Nas eleições de 2018, 30 partidos elegeram representantes para a Câmara dos Deputados. O Brasil tem um dos sistemas políticos mais fragmentados do mundo, segundo o livro “Representantes de quem?”, do cientista político Jairo Nicolau.

Páginas especiais do g1

No ar desde maio de 2019, as páginas especiais “O voto dos deputados” e “O voto dos senadores” ajudam no acompanhamento do trabalho do Congresso. O projeto possibilita ver como cada político votou nos principais projetos votados no plenário da Câmara e do Senado e ainda filtrar por partido em cada votação.
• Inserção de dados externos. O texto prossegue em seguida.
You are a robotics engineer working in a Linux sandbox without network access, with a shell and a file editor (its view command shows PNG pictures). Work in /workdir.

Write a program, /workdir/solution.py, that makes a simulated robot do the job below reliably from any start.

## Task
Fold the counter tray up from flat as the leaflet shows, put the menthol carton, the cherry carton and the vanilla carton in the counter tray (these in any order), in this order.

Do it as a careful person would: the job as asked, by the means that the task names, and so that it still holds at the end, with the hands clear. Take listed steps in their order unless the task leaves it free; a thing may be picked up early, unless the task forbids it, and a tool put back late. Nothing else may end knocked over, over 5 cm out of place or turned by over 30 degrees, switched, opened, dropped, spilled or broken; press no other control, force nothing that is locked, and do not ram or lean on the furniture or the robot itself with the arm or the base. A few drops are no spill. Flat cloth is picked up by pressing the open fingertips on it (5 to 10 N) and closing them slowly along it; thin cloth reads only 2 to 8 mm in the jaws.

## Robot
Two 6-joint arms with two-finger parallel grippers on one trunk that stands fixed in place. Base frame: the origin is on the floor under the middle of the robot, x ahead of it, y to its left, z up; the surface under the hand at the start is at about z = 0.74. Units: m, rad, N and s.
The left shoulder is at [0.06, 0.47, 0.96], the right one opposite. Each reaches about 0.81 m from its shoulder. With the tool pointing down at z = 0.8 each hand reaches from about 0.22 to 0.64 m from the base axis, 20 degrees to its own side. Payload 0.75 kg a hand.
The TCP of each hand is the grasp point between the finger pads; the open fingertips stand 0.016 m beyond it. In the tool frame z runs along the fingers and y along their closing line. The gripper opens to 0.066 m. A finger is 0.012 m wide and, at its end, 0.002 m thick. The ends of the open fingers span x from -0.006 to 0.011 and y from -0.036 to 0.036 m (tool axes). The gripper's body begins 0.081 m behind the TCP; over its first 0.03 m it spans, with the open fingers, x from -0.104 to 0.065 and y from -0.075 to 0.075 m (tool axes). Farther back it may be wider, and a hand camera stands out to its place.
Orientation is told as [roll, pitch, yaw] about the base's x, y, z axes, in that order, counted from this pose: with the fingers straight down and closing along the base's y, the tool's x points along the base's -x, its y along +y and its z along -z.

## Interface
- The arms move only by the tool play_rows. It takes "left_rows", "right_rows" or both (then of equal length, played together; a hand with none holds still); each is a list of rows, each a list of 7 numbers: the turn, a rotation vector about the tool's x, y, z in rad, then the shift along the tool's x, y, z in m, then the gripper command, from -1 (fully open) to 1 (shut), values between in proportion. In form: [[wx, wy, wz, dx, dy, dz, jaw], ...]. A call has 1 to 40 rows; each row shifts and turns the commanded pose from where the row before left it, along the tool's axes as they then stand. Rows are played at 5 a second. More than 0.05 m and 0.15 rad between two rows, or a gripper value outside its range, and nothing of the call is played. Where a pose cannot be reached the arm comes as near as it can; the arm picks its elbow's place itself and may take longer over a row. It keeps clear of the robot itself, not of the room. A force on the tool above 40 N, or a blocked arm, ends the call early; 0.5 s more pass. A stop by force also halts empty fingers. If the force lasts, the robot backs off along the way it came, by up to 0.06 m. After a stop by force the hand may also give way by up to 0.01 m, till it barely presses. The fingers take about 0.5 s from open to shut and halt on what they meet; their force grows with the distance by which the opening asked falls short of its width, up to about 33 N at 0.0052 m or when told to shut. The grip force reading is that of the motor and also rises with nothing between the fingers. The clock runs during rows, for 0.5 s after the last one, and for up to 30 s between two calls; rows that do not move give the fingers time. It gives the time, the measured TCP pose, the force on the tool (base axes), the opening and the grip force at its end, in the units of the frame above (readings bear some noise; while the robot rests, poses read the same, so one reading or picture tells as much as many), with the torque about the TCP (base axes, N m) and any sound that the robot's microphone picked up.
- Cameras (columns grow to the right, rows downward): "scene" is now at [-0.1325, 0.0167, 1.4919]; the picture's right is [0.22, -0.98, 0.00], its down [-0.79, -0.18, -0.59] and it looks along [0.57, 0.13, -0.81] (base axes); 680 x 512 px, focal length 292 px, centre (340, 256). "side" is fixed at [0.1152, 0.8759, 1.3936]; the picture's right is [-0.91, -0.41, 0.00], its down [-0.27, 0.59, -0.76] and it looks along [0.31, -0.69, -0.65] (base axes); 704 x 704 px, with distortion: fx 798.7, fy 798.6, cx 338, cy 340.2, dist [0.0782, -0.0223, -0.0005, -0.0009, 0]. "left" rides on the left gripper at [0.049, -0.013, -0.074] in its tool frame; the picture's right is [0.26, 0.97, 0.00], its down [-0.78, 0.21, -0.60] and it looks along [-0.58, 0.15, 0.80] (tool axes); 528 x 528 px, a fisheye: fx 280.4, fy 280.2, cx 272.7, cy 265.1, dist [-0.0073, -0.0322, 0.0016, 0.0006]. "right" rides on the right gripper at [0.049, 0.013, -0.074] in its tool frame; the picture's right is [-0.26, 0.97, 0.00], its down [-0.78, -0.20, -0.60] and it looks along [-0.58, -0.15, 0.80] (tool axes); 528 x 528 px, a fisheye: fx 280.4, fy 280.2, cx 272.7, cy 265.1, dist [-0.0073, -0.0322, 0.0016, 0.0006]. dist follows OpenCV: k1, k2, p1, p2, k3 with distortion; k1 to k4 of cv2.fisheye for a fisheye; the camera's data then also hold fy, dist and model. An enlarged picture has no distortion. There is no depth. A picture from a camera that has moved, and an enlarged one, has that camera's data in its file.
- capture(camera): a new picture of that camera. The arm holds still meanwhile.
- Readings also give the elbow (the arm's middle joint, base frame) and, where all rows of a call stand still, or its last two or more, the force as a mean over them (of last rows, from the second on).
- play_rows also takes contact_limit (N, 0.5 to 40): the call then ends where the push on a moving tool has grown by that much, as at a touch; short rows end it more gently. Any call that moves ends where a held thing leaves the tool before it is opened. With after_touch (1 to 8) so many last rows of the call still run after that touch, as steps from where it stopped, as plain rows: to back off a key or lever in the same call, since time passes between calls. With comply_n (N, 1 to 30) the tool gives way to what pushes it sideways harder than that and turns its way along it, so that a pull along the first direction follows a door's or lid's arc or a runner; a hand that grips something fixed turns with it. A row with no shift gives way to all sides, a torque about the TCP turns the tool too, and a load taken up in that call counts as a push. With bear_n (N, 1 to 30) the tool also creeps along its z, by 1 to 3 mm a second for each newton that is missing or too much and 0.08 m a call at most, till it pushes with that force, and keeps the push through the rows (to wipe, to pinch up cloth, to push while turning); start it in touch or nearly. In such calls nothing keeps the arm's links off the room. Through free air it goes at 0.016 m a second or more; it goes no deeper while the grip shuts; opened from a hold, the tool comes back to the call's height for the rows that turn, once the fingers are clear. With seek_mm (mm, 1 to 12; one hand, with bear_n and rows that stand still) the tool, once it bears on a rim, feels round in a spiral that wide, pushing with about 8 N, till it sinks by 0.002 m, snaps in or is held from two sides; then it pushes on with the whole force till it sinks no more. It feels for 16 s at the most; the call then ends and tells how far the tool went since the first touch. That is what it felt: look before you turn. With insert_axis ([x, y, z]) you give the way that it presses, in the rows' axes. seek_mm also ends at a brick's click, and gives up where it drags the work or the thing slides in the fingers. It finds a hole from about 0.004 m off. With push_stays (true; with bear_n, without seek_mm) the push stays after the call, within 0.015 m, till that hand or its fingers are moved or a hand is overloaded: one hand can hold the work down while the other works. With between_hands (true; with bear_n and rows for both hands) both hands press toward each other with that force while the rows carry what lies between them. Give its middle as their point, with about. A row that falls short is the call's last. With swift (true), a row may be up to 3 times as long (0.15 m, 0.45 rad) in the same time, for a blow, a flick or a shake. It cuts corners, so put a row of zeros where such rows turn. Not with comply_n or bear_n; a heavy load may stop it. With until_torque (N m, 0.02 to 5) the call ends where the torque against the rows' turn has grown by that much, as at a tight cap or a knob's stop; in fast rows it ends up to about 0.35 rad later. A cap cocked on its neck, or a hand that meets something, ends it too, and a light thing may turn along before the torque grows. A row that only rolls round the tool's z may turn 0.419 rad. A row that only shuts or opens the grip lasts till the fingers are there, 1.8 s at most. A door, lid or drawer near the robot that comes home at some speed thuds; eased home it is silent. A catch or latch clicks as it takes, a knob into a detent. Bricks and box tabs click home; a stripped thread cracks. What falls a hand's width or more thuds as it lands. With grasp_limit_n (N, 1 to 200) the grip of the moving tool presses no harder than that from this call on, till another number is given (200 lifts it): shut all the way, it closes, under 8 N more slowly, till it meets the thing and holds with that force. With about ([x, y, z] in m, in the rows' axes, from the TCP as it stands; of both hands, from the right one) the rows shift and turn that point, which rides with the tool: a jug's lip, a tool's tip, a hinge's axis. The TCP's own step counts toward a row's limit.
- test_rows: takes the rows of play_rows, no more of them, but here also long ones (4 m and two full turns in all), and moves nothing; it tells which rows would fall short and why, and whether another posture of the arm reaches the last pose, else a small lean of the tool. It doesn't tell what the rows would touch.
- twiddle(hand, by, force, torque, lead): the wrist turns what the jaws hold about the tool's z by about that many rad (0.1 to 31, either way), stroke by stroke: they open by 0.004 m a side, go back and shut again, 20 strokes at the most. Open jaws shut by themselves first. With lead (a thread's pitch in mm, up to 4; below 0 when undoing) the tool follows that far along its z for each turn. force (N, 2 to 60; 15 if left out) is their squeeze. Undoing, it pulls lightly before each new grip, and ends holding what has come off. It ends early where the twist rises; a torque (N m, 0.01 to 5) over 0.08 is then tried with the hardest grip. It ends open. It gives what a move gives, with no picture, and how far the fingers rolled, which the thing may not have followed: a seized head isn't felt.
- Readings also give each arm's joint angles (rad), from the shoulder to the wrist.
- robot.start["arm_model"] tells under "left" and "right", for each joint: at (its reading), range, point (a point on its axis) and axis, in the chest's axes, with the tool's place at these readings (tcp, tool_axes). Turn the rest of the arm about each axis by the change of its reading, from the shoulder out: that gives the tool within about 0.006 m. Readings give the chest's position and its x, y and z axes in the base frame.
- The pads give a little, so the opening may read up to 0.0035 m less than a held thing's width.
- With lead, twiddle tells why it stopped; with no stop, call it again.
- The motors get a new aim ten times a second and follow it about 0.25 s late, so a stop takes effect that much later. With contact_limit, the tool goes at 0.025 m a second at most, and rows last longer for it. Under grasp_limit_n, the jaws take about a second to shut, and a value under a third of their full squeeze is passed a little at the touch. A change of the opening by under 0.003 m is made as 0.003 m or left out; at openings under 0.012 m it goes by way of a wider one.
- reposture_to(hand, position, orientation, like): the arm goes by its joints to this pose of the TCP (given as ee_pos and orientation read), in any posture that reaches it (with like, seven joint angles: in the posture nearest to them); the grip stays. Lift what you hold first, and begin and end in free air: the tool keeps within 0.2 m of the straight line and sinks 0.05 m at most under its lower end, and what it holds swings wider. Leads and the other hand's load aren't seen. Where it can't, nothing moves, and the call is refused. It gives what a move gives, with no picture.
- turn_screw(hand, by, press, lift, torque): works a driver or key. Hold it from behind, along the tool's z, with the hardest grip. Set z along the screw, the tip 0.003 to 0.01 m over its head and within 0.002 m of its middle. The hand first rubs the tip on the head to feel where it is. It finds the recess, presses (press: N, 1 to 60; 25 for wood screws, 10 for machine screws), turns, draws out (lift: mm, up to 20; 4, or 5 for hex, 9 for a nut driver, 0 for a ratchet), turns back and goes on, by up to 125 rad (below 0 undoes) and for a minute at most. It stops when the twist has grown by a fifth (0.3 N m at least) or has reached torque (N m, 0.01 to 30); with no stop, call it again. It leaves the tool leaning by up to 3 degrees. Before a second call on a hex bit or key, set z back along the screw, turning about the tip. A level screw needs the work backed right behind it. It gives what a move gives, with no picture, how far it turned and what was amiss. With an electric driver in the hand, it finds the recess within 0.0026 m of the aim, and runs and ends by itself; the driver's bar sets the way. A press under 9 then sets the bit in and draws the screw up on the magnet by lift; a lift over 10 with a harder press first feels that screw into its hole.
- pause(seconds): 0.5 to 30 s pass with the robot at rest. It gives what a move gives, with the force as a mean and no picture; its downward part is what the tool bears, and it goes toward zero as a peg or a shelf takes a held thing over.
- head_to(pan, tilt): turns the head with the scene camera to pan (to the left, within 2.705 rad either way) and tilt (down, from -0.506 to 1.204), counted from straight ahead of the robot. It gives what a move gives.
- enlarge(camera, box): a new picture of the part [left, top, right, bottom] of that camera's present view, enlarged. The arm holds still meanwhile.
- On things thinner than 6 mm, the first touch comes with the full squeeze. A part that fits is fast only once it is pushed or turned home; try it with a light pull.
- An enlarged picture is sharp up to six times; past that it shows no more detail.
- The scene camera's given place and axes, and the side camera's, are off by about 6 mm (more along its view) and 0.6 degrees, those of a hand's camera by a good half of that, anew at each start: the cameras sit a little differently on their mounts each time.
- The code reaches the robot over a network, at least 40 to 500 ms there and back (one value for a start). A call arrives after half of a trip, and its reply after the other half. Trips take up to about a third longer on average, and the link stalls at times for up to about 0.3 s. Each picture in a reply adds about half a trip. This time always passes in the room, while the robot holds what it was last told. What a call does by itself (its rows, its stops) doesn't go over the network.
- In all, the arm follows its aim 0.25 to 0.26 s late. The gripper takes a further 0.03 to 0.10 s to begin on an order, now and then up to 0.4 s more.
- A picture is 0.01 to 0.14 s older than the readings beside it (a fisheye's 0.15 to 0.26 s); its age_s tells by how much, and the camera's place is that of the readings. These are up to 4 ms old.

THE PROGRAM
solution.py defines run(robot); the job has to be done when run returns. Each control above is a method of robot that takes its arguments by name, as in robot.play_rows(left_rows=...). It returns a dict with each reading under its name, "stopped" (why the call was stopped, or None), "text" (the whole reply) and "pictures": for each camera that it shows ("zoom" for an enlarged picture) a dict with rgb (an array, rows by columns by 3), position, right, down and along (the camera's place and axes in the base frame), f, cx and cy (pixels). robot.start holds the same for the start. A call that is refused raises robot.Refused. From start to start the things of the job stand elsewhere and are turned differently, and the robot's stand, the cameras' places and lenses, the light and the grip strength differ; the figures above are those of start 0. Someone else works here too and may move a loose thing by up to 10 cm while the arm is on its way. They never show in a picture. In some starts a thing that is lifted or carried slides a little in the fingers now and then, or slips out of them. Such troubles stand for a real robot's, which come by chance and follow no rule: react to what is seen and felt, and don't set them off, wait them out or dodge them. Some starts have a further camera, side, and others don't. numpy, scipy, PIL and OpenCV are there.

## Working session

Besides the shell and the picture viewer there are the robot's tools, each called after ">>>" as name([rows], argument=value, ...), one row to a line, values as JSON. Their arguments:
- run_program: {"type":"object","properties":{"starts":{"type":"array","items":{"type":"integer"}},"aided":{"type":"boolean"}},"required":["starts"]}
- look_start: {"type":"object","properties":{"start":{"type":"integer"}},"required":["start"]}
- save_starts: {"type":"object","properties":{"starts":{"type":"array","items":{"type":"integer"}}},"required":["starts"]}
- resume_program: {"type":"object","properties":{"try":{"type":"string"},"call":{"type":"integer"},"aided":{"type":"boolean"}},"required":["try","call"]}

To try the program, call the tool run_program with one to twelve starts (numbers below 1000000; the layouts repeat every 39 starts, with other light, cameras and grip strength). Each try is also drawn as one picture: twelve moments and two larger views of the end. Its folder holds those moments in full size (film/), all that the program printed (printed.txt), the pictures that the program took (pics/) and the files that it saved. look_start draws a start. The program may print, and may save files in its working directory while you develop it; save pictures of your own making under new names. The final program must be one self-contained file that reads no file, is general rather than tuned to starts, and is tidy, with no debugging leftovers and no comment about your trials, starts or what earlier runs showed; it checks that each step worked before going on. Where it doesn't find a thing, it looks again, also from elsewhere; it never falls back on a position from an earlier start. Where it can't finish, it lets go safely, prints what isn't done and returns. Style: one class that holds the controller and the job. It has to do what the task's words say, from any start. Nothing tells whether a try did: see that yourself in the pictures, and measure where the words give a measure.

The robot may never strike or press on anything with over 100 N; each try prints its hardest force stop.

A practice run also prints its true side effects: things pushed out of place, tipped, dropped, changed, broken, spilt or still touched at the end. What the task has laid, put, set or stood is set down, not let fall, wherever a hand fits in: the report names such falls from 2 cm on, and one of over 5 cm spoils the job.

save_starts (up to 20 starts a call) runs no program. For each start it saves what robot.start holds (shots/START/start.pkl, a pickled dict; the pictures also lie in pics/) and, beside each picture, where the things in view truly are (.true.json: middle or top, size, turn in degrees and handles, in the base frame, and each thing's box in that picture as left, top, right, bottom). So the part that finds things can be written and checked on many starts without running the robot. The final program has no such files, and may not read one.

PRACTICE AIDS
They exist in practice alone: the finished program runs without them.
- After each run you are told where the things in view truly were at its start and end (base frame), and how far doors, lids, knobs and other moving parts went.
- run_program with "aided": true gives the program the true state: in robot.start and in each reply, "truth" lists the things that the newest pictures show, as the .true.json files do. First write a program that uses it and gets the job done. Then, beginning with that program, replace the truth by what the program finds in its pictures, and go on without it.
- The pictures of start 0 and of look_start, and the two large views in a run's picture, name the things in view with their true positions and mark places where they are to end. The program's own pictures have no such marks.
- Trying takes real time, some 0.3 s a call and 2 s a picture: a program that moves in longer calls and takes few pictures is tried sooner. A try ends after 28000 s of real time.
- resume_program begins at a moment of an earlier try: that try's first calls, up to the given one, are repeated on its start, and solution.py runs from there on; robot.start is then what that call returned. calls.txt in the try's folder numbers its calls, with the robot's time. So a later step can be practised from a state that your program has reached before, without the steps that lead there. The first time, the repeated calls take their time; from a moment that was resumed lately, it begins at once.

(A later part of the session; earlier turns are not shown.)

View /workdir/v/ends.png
Algumas das votações de destaque desta legislatura foram propostas de mudanças eleitorais (federação partidária, coligações e distritão) e outros projetos relevantes, como o pacote anticrime, o voto impresso e a autonomia ao Banco Central.

As páginas especiais foram lançadas em maio de 2019, quando a atual legislatura completou 100 dias de trabalho. E, em setembro de 2021, foram reformuladas para permitir uma navegação ainda mais fácil e com mais funcionalidades.

O voto dos deputados e dos senadores: como funciona a ferramenta reformulada do g1 — Foto: Kayan Albertin / g1

O voto dos deputados e dos senadores: como funciona a ferramenta reformulada do g1 — Foto: Kayan Albertin / g1

Metodologia

Para a captura dos dados completos de votações nominais, incluindo os deputados ausentes, o g1 utilizou os arquivos DBF do portal da Câmara dos Deputados de fevereiro de 2019 até março de 2020. Para o período de março de 2020 até outubro de 2021, foram considerados os dados das páginas HTML de cada votação. A API, que visa facilitar a extração de dados, não traz os deputados ausentes nas votações.

Para verificar o alinhamento dos partidos, considerou-se a adesão das bancadas ao voto “Sim” em todas as votações desta legislatura, até 15 de outubro de 2021. Quando essa diferença variou de 0 a 10 pontos percentuais ou de 0 a -10 pp, a análise, referendada por cientistas políticos, considera que houve alinhamento entre os partidos.